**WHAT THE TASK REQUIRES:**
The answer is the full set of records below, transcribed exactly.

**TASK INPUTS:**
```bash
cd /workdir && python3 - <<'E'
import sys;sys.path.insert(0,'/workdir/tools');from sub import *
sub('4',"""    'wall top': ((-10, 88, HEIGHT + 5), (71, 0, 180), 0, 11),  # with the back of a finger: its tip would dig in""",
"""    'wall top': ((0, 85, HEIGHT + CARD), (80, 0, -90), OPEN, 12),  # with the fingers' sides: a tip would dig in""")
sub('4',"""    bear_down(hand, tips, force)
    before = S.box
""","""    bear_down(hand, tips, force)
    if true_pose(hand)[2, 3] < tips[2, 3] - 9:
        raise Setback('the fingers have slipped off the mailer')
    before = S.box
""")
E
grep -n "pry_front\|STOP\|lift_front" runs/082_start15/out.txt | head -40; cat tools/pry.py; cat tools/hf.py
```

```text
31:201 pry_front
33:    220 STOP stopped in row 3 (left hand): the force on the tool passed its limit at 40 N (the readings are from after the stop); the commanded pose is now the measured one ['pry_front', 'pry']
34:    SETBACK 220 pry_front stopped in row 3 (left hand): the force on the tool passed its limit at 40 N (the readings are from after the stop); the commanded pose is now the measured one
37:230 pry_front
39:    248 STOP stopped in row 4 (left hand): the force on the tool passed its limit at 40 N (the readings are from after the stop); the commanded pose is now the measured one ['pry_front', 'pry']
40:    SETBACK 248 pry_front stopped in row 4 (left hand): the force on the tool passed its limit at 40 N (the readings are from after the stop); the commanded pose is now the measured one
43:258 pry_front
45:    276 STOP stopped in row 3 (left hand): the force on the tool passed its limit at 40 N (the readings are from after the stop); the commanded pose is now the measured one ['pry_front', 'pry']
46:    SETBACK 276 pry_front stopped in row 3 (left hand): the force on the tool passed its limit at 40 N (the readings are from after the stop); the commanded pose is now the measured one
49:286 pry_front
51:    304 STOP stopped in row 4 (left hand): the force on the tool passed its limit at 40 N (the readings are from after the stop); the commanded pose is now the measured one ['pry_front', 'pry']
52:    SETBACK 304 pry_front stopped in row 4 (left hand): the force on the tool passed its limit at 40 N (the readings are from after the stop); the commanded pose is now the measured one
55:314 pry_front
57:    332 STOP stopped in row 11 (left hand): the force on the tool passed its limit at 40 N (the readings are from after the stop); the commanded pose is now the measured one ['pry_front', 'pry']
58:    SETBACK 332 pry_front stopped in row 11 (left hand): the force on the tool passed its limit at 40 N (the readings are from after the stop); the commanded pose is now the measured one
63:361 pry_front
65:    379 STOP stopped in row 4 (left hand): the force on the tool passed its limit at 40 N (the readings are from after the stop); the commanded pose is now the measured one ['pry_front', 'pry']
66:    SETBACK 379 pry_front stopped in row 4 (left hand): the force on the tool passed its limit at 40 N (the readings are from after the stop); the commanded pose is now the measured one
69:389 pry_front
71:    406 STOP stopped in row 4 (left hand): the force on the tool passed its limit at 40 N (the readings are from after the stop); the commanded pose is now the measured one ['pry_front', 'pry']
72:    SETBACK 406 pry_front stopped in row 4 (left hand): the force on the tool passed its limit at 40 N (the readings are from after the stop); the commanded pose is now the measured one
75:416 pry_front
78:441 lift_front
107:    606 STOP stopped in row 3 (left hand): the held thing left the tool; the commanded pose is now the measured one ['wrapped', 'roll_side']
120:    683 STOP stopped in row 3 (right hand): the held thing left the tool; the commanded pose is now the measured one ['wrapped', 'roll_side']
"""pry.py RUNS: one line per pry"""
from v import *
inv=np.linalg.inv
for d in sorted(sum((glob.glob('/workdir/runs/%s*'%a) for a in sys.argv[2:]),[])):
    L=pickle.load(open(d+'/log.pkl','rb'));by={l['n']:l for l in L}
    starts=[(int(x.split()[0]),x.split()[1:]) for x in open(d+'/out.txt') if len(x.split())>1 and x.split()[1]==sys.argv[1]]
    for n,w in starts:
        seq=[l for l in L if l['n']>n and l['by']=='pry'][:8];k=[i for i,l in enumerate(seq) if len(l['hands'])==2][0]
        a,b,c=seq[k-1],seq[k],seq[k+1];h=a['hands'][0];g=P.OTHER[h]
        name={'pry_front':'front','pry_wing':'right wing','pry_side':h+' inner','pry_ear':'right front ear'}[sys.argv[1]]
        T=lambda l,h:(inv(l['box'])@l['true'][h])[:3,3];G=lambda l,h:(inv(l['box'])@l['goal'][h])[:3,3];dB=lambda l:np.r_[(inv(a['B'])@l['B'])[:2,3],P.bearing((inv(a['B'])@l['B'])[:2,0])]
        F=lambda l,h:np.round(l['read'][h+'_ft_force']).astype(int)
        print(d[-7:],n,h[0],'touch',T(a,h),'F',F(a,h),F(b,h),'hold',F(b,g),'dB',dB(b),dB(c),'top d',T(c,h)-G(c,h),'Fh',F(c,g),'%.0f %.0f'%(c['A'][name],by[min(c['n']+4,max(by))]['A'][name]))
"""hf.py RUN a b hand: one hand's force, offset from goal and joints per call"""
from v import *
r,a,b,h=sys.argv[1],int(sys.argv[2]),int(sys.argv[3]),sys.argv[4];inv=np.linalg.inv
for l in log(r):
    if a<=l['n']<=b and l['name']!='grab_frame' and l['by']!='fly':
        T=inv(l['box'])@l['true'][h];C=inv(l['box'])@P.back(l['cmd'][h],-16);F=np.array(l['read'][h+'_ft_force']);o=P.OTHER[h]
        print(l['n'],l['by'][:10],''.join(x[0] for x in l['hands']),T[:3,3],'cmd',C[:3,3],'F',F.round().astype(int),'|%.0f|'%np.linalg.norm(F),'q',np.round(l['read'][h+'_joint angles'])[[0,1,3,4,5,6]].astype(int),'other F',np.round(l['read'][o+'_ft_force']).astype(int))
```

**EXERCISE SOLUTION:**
```bash
cd /workdir && python3 - <<'E'
import sys;sys.path.insert(0,'/workdir/tools');from sub import *
sub('4',"""    'wall top': ((-10, 88, HEIGHT + 5), (71, 0, 180), 0, 11),  # with the back of a finger: its tip would dig in""",
"""    'wall top': ((0, 85, HEIGHT + CARD), (80, 0, -90), OPEN, 12),  # with the fingers' sides: a tip would dig in""")
sub('4',"""    bear_down(hand, tips, force)
    before = S.box
""","""    bear_down(hand, tips, force)
    if true_pose(hand)[2, 3] < tips[2, 3] - 9:
        raise Setback('the fingers have slipped off the mailer')
    before = S.box
""")
E
grep -n "pry_front\|STOP\|lift_front" runs/082_start15/out.txt | head -40; cat tools/pry.py; cat tools/hf.py
```

```text
31:201 pry_front
33:    220 STOP stopped in row 3 (left hand): the force on the tool passed its limit at 40 N (the readings are from after the stop); the commanded pose is now the measured one ['pry_front', 'pry']
34:    SETBACK 220 pry_front stopped in row 3 (left hand): the force on the tool passed its limit at 40 N (the readings are from after the stop); the commanded pose is now the measured one
37:230 pry_front
39:    248 STOP stopped in row 4 (left hand): the force on the tool passed its limit at 40 N (the readings are from after the stop); the commanded pose is now the measured one ['pry_front', 'pry']
40:    SETBACK 248 pry_front stopped in row 4 (left hand): the force on the tool passed its limit at 40 N (the readings are from after the stop); the commanded pose is now the measured one
43:258 pry_front
45:    276 STOP stopped in row 3 (left hand): the force on the tool passed its limit at 40 N (the readings are from after the stop); the commanded pose is now the measured one ['pry_front', 'pry']
46:    SETBACK 276 pry_front stopped in row 3 (left hand): the force on the tool passed its limit at 40 N (the readings are from after the stop); the commanded pose is now the measured one
49:286 pry_front
51:    304 STOP stopped in row 4 (left hand): the force on the tool passed its limit at 40 N (the readings are from after the stop); the commanded pose is now the measured one ['pry_front', 'pry']
52:    SETBACK 304 pry_front stopped in row 4 (left hand): the force on the tool passed its limit at 40 N (the readings are from after the stop); the commanded pose is now the measured one
55:314 pry_front
57:    332 STOP stopped in row 11 (left hand): the force on the tool passed its limit at 40 N (the readings are from after the stop); the commanded pose is now the measured one ['pry_front', 'pry']
58:    SETBACK 332 pry_front stopped in row 11 (left hand): the force on the tool passed its limit at 40 N (the readings are from after the stop); the commanded pose is now the measured one
63:361 pry_front
65:    379 STOP stopped in row 4 (left hand): the force on the tool passed its limit at 40 N (the readings are from after the stop); the commanded pose is now the measured one ['pry_front', 'pry']
66:    SETBACK 379 pry_front stopped in row 4 (left hand): the force on the tool passed its limit at 40 N (the readings are from after the stop); the commanded pose is now the measured one
69:389 pry_front
71:    406 STOP stopped in row 4 (left hand): the force on the tool passed its limit at 40 N (the readings are from after the stop); the commanded pose is now the measured one ['pry_front', 'pry']
72:    SETBACK 406 pry_front stopped in row 4 (left hand): the force on the tool passed its limit at 40 N (the readings are from after the stop); the commanded pose is now the measured one
75:416 pry_front
78:441 lift_front
107:    606 STOP stopped in row 3 (left hand): the held thing left the tool; the commanded pose is now the measured one ['wrapped', 'roll_side']
120:    683 STOP stopped in row 3 (right hand): the held thing left the tool; the commanded pose is now the measured one ['wrapped', 'roll_side']
"""pry.py RUNS: one line per pry"""
from v import *
inv=np.linalg.inv
for d in sorted(sum((glob.glob('/workdir/runs/%s*'%a) for a in sys.argv[2:]),[])):
    L=pickle.load(open(d+'/log.pkl','rb'));by={l['n']:l for l in L}
    starts=[(int(x.split()[0]),x.split()[1:]) for x in open(d+'/out.txt') if len(x.split())>1 and x.split()[1]==sys.argv[1]]
    for n,w in starts:
        seq=[l for l in L if l['n']>n and l['by']=='pry'][:8];k=[i for i,l in enumerate(seq) if len(l['hands'])==2][0]
        a,b,c=seq[k-1],seq[k],seq[k+1];h=a['hands'][0];g=P.OTHER[h]
        name={'pry_front':'front','pry_wing':'right wing','pry_side':h+' inner','pry_ear':'right front ear'}[sys.argv[1]]
        T=lambda l,h:(inv(l['box'])@l['true'][h])[:3,3];G=lambda l,h:(inv(l['box'])@l['goal'][h])[:3,3];dB=lambda l:np.r_[(inv(a['B'])@l['B'])[:2,3],P.bearing((inv(a['B'])@l['B'])[:2,0])]
        F=lambda l,h:np.round(l['read'][h+'_ft_force']).astype(int)
        print(d[-7:],n,h[0],'touch',T(a,h),'F',F(a,h),F(b,h),'hold',F(b,g),'dB',dB(b),dB(c),'top d',T(c,h)-G(c,h),'Fh',F(c,g),'%.0f %.0f'%(c['A'][name],by[min(c['n']+4,max(by))]['A'][name]))
"""hf.py RUN a b hand: one hand's force, offset from goal and joints per call"""
from v import *
r,a,b,h=sys.argv[1],int(sys.argv[2]),int(sys.argv[3]),sys.argv[4];inv=np.linalg.inv
for l in log(r):
    if a<=l['n']<=b and l['name']!='grab_frame' and l['by']!='fly':
        T=inv(l['box'])@l['true'][h];C=inv(l['box'])@P.back(l['cmd'][h],-16);F=np.array(l['read'][h+'_ft_force']);o=P.OTHER[h]
        print(l['n'],l['by'][:10],''.join(x[0] for x in l['hands']),T[:3,3],'cmd',C[:3,3],'F',F.round().astype(int),'|%.0f|'%np.linalg.norm(F),'q',np.round(l['read'][h+'_joint angles'])[[0,1,3,4,5,6]].astype(int),'other F',np.round(l['read'][o+'_ft_force']).astype(int))
```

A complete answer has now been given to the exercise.